In addressing this comment and those above, we noticed a “bug” in our code for plotting the β-binomial model in Figure 4E (now Figure 3E). The estimates and model fit as reported in the text were correct, but the plot was not. We have replaced this panel with the correct plot and apologize for our error. Consistent with the similarities in the results obtained through the presence-absence and β-binomial models, this plot is quite similar, but not identical to the one in Figure 3D.

3) Dependence of bottleneck estimates on sample pairings. We suggest, to estimate, bottlenecks from all possible different sample-pairings of donor and recipient in those transmission pairs where either has more than one sample available. In particular the difference between self-sampling and sampling in the clinics (Figure 2—figure supplement 1 suggests a possible systematic deviation) should be tested and discussed.

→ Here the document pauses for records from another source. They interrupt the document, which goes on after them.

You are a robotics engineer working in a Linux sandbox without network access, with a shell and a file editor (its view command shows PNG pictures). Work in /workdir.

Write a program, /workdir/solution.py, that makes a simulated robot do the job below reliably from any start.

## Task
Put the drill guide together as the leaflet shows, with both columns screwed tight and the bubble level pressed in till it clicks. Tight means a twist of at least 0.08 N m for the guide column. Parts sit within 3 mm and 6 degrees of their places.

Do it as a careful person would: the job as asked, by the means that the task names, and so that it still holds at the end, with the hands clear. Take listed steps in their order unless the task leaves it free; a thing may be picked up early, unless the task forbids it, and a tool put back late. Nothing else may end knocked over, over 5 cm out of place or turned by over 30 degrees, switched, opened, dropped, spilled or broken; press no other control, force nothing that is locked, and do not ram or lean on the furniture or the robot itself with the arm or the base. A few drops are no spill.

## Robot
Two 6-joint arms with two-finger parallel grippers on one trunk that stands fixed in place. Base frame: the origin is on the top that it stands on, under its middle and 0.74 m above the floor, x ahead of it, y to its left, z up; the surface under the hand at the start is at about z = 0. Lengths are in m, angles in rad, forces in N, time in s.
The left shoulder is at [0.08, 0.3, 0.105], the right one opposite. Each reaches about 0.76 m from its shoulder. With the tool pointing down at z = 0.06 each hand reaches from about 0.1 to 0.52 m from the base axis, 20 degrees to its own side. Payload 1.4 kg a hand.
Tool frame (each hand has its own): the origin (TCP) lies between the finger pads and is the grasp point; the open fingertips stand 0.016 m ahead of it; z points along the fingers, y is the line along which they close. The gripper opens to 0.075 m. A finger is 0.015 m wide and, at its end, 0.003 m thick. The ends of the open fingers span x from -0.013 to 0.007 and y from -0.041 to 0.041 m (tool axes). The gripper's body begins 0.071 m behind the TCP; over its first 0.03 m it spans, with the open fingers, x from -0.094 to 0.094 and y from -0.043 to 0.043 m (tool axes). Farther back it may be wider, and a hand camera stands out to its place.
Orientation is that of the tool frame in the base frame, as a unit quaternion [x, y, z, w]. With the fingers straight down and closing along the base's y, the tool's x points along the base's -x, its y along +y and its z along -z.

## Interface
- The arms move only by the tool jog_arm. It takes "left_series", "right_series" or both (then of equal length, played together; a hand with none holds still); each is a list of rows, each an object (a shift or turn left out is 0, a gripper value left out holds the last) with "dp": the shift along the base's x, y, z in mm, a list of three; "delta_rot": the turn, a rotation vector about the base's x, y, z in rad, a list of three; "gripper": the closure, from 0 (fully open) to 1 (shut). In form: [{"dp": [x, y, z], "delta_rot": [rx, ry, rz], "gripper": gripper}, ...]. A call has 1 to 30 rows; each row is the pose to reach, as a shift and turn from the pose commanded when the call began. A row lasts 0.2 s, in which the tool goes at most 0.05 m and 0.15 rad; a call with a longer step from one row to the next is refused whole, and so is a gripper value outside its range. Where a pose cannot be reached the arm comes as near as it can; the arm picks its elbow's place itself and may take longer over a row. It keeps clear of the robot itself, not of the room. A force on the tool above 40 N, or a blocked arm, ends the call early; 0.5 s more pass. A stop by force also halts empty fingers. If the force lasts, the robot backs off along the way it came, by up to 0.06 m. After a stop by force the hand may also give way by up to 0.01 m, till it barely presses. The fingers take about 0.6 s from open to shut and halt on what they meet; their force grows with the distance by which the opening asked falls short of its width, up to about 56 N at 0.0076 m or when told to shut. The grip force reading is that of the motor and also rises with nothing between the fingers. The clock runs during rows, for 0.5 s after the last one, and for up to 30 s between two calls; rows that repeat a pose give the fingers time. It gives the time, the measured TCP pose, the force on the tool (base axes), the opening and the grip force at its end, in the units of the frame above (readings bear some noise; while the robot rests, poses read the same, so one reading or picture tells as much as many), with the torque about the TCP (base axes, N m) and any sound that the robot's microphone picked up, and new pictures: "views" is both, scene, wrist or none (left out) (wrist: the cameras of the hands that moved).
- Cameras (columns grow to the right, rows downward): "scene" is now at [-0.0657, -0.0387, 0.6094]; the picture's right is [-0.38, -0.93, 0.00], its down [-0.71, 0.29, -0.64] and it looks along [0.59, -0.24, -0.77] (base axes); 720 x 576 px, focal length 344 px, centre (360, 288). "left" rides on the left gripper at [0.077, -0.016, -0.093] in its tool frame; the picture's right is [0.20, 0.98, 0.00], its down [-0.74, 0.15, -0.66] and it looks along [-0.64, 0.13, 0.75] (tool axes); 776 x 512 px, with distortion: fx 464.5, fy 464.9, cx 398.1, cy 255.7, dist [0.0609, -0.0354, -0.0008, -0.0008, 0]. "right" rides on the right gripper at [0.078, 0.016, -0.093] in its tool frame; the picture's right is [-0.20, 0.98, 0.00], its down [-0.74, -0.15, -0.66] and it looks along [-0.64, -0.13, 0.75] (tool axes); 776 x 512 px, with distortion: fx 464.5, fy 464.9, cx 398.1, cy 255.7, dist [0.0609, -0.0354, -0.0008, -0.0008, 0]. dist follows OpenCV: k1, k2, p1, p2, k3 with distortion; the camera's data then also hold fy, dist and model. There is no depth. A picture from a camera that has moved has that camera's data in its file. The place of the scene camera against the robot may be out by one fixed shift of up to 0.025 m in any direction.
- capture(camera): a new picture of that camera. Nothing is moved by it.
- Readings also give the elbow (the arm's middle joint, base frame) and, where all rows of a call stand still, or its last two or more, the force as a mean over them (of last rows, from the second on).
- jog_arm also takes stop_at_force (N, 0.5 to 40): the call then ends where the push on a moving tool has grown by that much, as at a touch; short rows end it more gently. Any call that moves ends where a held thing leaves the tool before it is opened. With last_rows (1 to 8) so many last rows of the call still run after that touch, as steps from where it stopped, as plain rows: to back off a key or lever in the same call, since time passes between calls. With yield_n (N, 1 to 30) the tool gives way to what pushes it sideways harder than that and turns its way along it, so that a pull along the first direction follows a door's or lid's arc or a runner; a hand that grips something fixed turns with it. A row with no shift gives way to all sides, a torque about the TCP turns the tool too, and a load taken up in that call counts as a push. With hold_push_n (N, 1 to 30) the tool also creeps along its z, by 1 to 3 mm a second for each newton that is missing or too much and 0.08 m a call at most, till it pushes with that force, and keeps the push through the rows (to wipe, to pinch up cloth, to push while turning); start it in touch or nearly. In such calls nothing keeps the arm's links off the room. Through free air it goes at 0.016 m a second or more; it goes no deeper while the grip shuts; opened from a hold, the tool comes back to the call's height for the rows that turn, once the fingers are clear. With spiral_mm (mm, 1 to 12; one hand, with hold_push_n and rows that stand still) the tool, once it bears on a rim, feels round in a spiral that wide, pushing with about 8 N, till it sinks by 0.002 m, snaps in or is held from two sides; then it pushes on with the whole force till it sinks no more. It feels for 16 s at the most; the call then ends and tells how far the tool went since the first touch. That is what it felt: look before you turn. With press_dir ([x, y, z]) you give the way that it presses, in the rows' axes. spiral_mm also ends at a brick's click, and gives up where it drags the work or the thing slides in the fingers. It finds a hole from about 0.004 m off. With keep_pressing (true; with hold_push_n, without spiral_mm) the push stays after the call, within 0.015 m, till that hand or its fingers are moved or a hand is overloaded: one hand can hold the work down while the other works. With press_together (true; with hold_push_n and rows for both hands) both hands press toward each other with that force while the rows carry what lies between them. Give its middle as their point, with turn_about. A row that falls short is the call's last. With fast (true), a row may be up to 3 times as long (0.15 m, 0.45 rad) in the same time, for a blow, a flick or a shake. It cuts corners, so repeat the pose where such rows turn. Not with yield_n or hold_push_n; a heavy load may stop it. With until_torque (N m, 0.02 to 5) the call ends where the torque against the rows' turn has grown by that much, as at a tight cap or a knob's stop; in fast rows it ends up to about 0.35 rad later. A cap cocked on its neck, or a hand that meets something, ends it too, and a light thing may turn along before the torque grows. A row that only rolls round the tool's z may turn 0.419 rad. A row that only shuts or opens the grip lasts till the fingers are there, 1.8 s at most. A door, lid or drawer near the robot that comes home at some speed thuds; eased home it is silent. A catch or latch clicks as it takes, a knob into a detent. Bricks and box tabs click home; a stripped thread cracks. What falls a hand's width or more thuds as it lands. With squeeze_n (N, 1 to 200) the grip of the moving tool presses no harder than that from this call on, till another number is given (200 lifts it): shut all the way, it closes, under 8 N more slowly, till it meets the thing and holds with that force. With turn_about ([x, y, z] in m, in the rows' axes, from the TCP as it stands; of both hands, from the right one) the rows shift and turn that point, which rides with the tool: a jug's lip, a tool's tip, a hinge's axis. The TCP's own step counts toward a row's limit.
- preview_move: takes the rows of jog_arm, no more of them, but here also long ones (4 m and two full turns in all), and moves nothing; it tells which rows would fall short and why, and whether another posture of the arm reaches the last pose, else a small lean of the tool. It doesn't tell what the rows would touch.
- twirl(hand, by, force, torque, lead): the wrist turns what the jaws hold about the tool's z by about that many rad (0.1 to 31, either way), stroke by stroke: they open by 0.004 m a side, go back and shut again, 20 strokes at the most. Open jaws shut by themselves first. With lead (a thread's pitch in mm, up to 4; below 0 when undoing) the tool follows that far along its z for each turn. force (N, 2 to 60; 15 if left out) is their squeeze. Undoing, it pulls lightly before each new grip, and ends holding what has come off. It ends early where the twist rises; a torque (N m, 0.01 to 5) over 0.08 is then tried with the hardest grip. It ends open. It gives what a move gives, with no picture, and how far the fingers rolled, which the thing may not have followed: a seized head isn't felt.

In the submitted manuscript we used the sample (home vs. clinic) that was obtained closer to the estimated time of transmission (based on onset of symptoms in the recipient). If the sample closest to the time of transmission had no minority SNV above 2%, we used the other sample (this is more conservative as we attempted to use all possible SNV data for these pairs). While we do not think that the data in Figure 2—figure supplement 1Ashow a systematic deviation, we do acknowledge that the choice of sample for these paired isolates from the 2014-2015 season entails certain assumptions about the transmission process. We have provided bottleneck estimates for all four possible combinations for which there are paired samples for each member of a pair as a source data file (Figure 3—source data 7).

We suggest resubmitting this manuscript as a short report focusing on transmission bottlenecks. Figure 4 is a plausible supplement to Figure 3.

We have moved Figure 4 to the supplement (now Figure 3—figure supplement 1) as suggested.